When I was in shock during those first few days – maybe weeks – at the hospital, one kind nurse would narrate everything she was doing while she was with me, from changing my bandages to monitoring my pulse. It was soothing and in my deep, animal-panic state, it slowly reminded me that I was human.
“You don’t need to see. I can see for both of us,” I whisper in my soothingest voice. “. I’m going to help you up now. First, I’m going to take your hands. Good. Now I’m going to pull you up – that’s it. Now I want you to put your arm around my shoulders and I’m going to put my arm around your waist and we’re going to take a nice walk home, ok?”
I don’t look at his face. Even though part of me is curious, it feels like a violation and he’s been violated enough tonight.
We lurch forward together. He trips over my blade a few times before we get into a rhythm we can both move to. A few steps later, my boot connects with metal.
“Hold on a sec,” I say. “I’m going to bend down slowly and pick something up. Don’t move.”
My fingers connect with the cold contours of his helmet. The visor is shattered. It’s functionally useless.
“I found your helmet. Do you want me to carry it or put it on you?”
He bows his head. In the dark, I lift it up, my fingers grazing locks of hair, and gingerly work it down over his head. It’s an intimate moment and I hate it. I feel wretched for leaving him, for witnessing his vulnerability and knowing I’m to blame, for how dependent he is on me now.
So I do the only thing I can think to do to show him how sorry I am. I open my mouth and start telling him the truth. Not big truths – not the ones that will make him hate me. But some truths, at least.
“Did I ever tell you I have a sister?
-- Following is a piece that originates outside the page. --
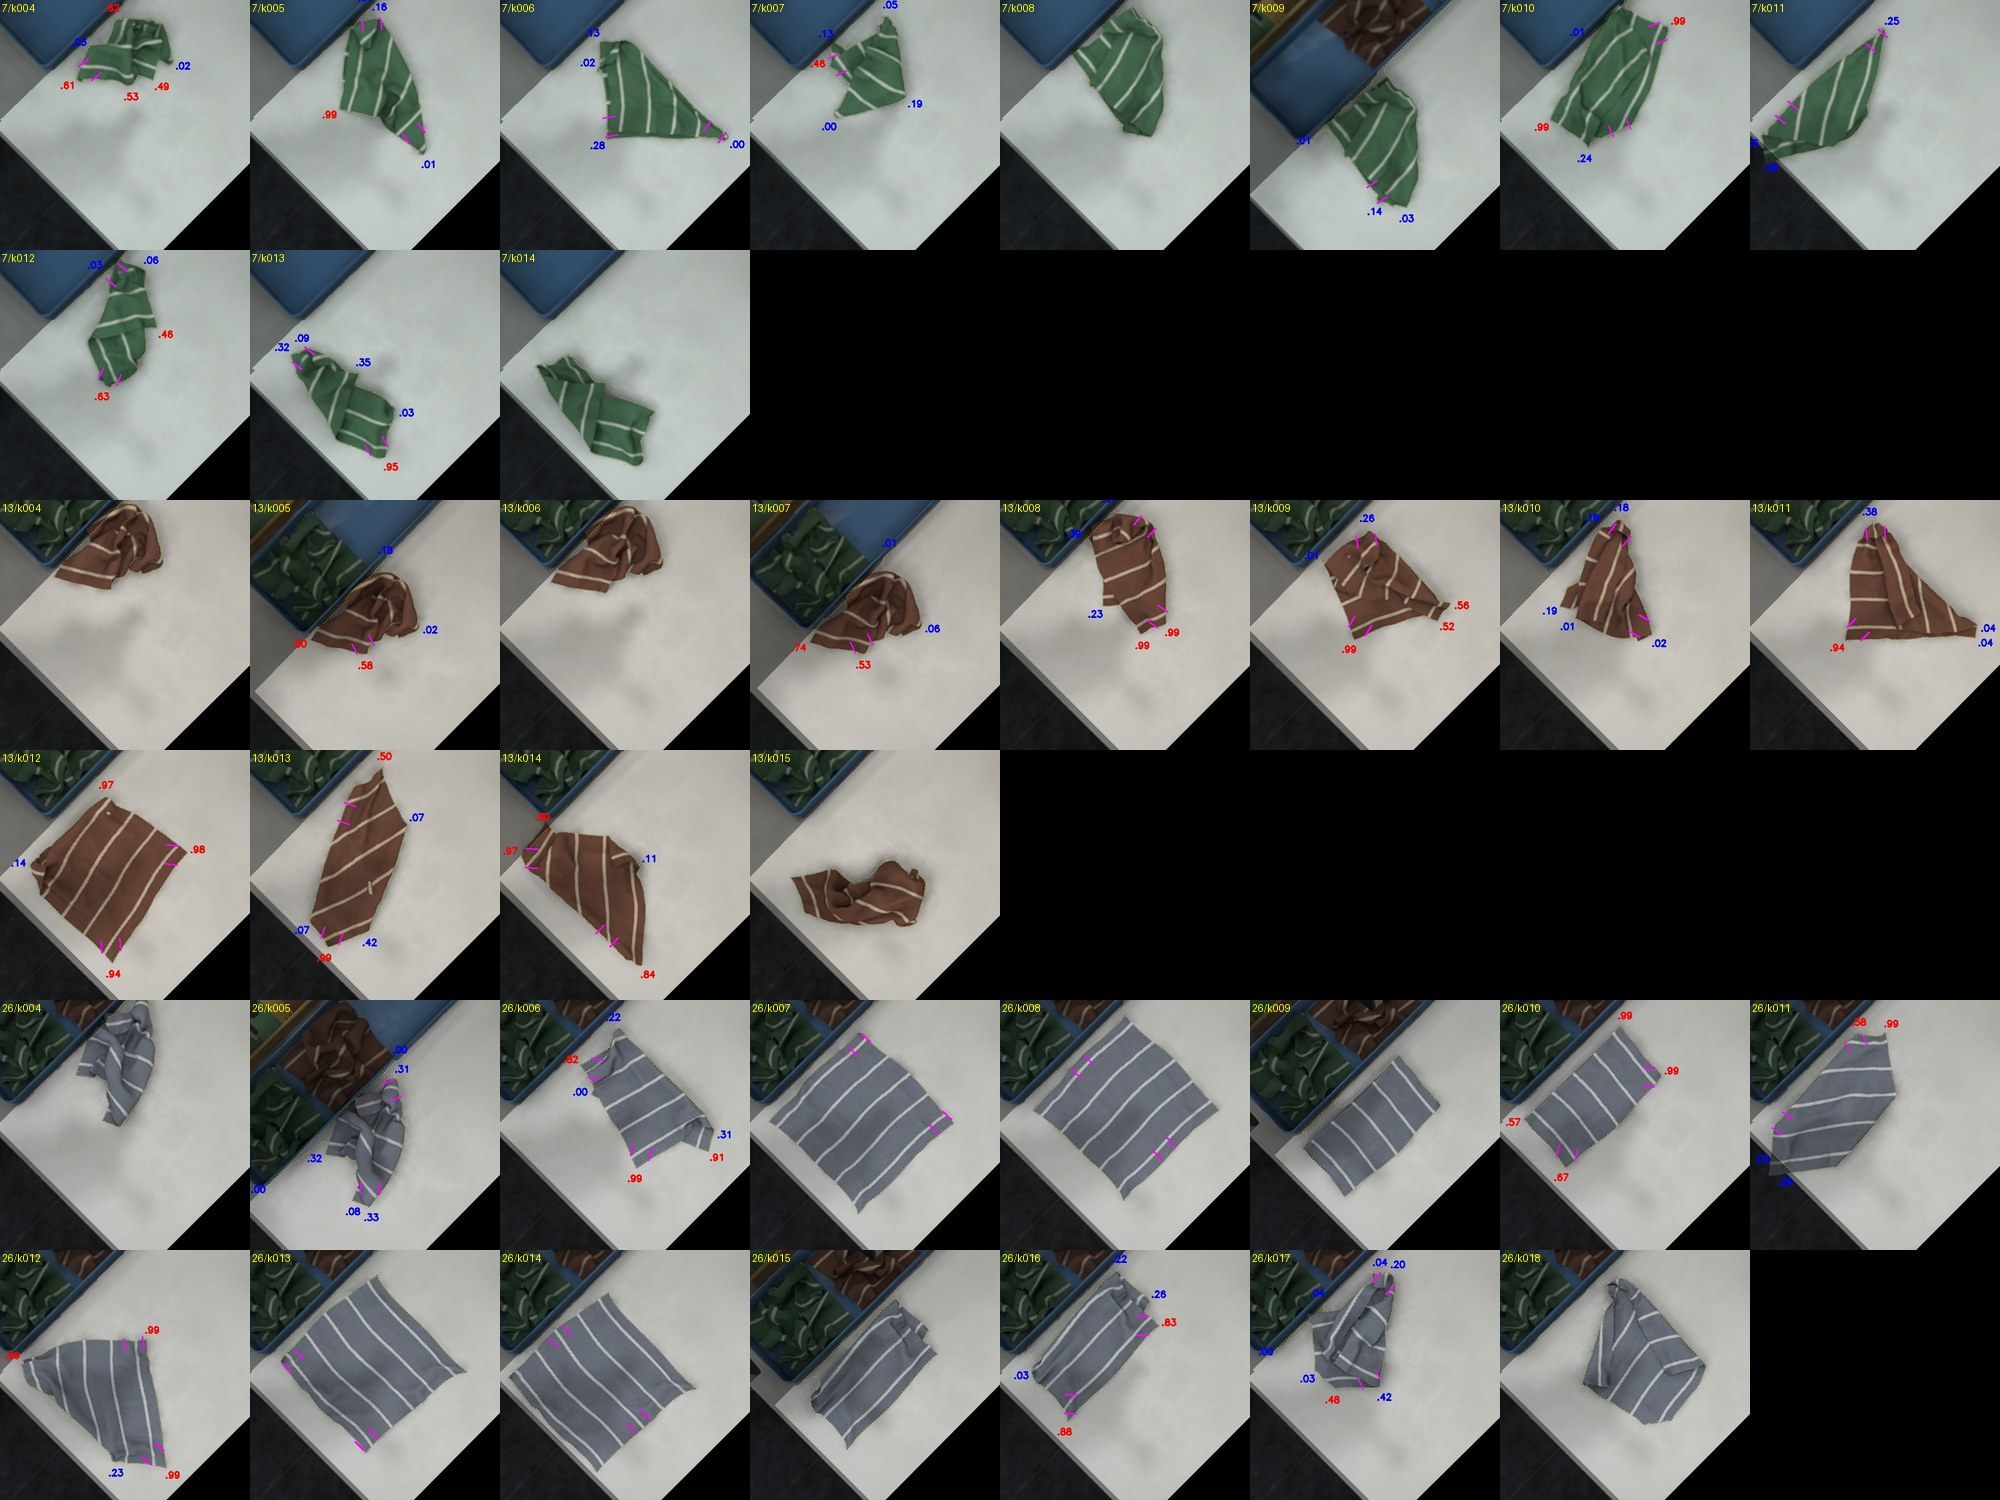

Before the war, I had three. The youngest is Peasant. Her real name is Persephone but I call her Peasant because I used to role play that I was a queen and she was my stupid, ugly servant. Really, she’s the most beautiful person in our family – maybe even in the entire city but we were basically shut-ins during and after the war so it’s not like I could verify it. I called her Peasant because I was jealous of a little girl.”
I talk for two miles. I tell him about how I wanted to be a runner but was afraid to leave the house. I tell him about stealing shoes from a starving boy. I tell him how I trained, how I raced the road runners, how I lost. Things I’d never said aloud before.
He doesn’t respond, just leans on my shoulders and shuffles forward, one foot in front of the other. From a distance, we could look like lovers out for a stroll or comrades drunk on watered down rubbing alcohol instead of what we are: two people too broken to stand on their own, fumbling through the dark.